御書には「強いて説き聞かせよ」とあるものの、「強いて入信させよ」などとはどこにも書いてありません。
折伏は、入会の勧誘ではないのです。仏法を語ることが折伏なのです。
もともと御在世当時の法華宗は精鋭主義でした。特に御本尊は、全てが大聖人の御真筆であり、強情な信徒にしか授与されませんでした。
弟子の大尼が御本尊授与を願い出たものの、一度退転したことを理由に断られた記録もあります。
この精神からすると、入会を渋っている人に強引に本尊流布することは、本来の折伏に反していると言わざるを得ません。
そのような成果主義の勧誘では、「大聖人の魂」である御本尊を粗末に扱うことは目に見えています。
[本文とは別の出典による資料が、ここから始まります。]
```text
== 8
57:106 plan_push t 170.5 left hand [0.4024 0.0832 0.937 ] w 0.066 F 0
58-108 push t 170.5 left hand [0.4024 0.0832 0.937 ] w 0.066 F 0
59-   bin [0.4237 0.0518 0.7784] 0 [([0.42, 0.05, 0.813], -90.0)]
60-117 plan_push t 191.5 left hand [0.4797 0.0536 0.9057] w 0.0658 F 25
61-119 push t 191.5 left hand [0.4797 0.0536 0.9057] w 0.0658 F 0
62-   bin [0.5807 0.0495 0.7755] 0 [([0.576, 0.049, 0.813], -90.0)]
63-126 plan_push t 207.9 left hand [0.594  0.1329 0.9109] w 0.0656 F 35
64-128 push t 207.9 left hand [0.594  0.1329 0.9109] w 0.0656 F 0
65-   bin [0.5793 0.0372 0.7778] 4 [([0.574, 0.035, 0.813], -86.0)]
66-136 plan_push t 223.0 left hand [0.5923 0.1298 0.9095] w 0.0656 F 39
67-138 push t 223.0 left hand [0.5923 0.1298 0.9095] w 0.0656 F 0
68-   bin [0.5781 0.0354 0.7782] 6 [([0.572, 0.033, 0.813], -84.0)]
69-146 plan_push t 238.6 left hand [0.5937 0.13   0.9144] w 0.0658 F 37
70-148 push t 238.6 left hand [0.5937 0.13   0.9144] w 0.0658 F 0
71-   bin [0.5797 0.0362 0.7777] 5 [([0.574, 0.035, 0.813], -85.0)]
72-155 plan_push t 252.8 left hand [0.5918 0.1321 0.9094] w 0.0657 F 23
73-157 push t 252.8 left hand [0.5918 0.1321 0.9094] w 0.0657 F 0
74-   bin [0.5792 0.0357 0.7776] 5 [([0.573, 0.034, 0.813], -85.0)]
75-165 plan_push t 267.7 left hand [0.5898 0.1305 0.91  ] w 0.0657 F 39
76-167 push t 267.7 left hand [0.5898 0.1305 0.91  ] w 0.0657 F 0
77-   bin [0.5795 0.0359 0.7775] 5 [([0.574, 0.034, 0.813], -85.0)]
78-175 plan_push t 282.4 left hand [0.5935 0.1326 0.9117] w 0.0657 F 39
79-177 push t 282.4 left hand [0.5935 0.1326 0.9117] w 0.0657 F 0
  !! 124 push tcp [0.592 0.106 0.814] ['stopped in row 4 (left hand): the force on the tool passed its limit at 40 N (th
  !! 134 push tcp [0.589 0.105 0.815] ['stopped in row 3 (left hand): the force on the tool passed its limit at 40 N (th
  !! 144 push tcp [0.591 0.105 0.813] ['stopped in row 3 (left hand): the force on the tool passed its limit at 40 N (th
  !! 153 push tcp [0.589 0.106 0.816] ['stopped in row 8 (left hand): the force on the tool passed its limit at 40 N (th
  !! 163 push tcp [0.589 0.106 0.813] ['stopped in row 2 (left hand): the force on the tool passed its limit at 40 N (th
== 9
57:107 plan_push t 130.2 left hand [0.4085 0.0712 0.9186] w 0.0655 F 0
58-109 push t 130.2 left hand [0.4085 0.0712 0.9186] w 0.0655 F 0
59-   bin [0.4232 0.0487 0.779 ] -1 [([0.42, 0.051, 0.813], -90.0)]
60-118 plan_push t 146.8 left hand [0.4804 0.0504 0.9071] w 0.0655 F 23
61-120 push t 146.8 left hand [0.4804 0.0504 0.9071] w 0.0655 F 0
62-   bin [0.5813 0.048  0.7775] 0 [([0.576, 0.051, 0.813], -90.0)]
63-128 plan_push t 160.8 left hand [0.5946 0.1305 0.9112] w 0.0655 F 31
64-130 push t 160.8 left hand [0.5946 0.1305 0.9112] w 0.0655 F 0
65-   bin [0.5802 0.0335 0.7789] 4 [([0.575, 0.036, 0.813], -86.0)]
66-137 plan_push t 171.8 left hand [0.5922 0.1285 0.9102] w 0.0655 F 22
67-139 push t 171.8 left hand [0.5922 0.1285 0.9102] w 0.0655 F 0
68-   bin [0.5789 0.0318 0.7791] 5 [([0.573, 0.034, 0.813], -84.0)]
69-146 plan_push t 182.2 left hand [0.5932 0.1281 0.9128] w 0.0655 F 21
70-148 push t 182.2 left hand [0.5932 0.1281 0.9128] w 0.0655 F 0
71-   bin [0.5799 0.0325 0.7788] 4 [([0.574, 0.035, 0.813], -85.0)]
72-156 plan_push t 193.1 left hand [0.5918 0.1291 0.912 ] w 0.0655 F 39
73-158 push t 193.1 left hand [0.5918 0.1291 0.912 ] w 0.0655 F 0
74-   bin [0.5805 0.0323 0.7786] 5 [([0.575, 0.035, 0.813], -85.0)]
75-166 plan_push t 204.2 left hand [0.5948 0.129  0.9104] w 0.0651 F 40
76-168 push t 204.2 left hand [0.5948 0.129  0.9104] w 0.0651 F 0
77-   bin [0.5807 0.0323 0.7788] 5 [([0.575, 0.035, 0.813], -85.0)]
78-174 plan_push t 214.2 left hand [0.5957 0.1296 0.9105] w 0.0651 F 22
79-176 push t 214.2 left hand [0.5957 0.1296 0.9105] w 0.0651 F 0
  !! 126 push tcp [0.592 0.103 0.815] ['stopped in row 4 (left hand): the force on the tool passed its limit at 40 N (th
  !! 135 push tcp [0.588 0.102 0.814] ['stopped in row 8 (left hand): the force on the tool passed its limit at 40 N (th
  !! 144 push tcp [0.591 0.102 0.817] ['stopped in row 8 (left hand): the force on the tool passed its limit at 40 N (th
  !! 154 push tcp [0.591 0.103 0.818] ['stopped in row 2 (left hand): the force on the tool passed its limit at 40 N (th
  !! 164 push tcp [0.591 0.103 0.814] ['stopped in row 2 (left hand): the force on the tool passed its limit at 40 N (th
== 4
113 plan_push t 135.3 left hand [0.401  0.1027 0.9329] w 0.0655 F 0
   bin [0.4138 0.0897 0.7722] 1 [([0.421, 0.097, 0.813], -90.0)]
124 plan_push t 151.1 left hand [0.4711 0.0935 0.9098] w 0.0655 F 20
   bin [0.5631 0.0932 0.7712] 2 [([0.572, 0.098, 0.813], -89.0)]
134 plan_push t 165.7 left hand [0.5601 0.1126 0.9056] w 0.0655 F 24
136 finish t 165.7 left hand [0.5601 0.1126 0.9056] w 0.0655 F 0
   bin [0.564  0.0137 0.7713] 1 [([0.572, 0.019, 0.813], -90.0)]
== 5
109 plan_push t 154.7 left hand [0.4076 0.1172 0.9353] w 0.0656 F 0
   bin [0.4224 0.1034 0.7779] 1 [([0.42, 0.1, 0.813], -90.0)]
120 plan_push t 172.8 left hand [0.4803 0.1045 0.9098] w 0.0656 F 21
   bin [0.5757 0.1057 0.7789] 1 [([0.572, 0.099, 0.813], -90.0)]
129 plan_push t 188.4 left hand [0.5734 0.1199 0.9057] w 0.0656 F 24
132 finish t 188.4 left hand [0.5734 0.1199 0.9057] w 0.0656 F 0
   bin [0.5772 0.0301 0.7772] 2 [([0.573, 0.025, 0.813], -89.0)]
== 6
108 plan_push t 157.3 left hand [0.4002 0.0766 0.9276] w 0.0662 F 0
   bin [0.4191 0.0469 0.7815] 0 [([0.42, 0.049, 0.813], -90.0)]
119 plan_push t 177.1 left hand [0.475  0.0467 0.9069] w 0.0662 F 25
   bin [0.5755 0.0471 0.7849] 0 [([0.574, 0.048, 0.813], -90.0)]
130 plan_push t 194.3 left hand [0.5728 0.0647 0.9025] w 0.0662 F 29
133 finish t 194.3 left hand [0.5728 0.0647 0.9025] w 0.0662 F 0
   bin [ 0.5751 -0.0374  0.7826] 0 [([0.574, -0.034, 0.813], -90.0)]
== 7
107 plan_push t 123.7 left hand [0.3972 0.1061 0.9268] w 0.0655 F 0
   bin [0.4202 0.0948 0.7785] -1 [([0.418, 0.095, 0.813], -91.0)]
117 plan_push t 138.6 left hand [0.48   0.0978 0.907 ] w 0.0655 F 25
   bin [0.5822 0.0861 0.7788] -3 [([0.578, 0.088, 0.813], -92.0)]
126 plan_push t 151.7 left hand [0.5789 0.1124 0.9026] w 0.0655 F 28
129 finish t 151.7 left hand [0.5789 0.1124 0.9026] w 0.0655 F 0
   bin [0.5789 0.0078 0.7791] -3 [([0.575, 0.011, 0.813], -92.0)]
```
そうなれば入会した本人も、紹介者も、共に大罰を受けることは免れません。
今現在、信仰の必要性を感じていない人まで、入会させてはいけないのです。
そういう人には、仏法を紹介するにとどめておけばいいのです。聞法下種も発心下種も功徳は同じです。
池田先生が、識者との対談で、入会を勧誘するでしょうか?
確かに聞法下種だけでは成果になりませんし、幹部にするわけにはいきませんが、あなたは幹部になるために信心しているのではありませんから、気にしなくて結構です。
なお、仏法を語るのに創価学会の宣伝をする必要はありません。
したがって、
学会員であることを伝えなくても折伏はできます。
「どうしてそんなに仏法に詳しいのか?」と訊かれたら、その時に学会員だと伝えればいいでしょう。
逆に、深い悩みを抱えている人に対しては、一刻も早く御本尊を保たせる必要がありますので、入会を薦めなくてはいけません。
もちろん断られることが大半ですが 、功徳は同じです。
あなたはあなた自身の宿命転換のために折伏しているのです。だったら、何を言われようと腹を立てる理由はないでしょう。
また、幹部の場合は、深刻な悩みを抱えた人への緊急性の高い折伏現場に入ることが多いので、本尊流布の経験は欠かせないと思います。
やるやらないはむこうの自由です。なにも創価学会へ引っぱりこんでしまわなければ、折伏にならないなどと考えなくともよろしい。
御本尊を受けさせなくても仏様の尊さを賛嘆することが、折伏なのです。そうすれば気が楽になるでしょう。
六軒も七軒もしなくていいから、一人でよいから、ほんとうにありがたいということをわからせて持たせなさい。